Andrea Zanzotto è uno dei grandi poeti italiani. Oggi ha 88 anni. E ha raccontato la sua avventura umana e culturale in un libro intervista con Marzio Breda (In questo progresso scorsoio, Garzanti, 13 euro). In questa pagina Zanzotto rivanga i primordi del suo essere poeta.
La mia prima parola è stata, presumibilmente, quella di tutti: un vagito. Dopo il quale, da una sillaba all’altra e da un gesto all’altro, capita che ogni bambino collaudi la realtà sulla sua stessa voce e notifichi la propria esistenza secondo l’universale idioma condiviso da tutti i piccoli d’uomo, a prescindere da differenziazioni di lingua o di appartenenza etnica e geografica? A proposito di questo, Lacan sosteneva addirittura come un vagito si ponga in sintonia con tutti i vagiti del mondo e faccia anzi “sistema” con essi: valutato in questa prospettiva, un vagito risulta costituire un segno di richiamo in quanto il suo effettivo o mancato verificarsi decide della presenza o dell’assenza di una madre.
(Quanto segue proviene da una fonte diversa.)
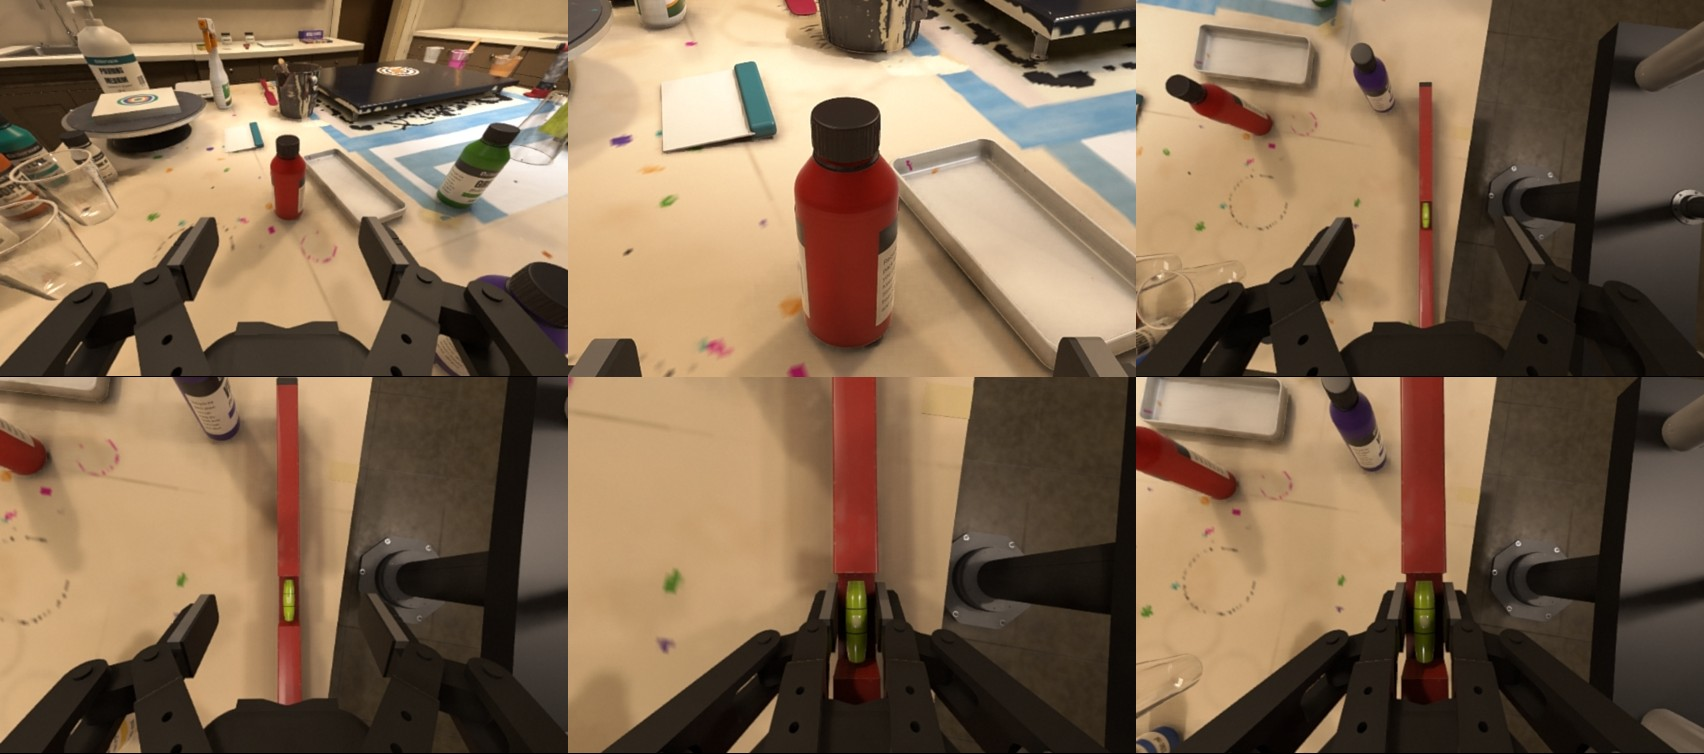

È un appello articolato nel medesimo modo da tutti i cuccioli umani del pianeta, ciò che almeno in questo ci affratella, e che esprime il “piacere” che l’essere ha di essere, nel momento in cui si apre alla vita: una sorta di “piacere del principio” che sta al di qua del “principio di piacere” di freudiana memoria.
Ed è esattamente da qui – dall’albuminosa atmosfera fatta di voci, di nenie cantilenanti di madri e balie, di ipnotiche alternanze di armonie, ritmi e suoni del mio “nido” nella Cal Santa a Pieve di Soligo – che ha preso forma in me la più remota, e certo rarefatta e inconsapevole, idea di poesia di cui conservi ricordo?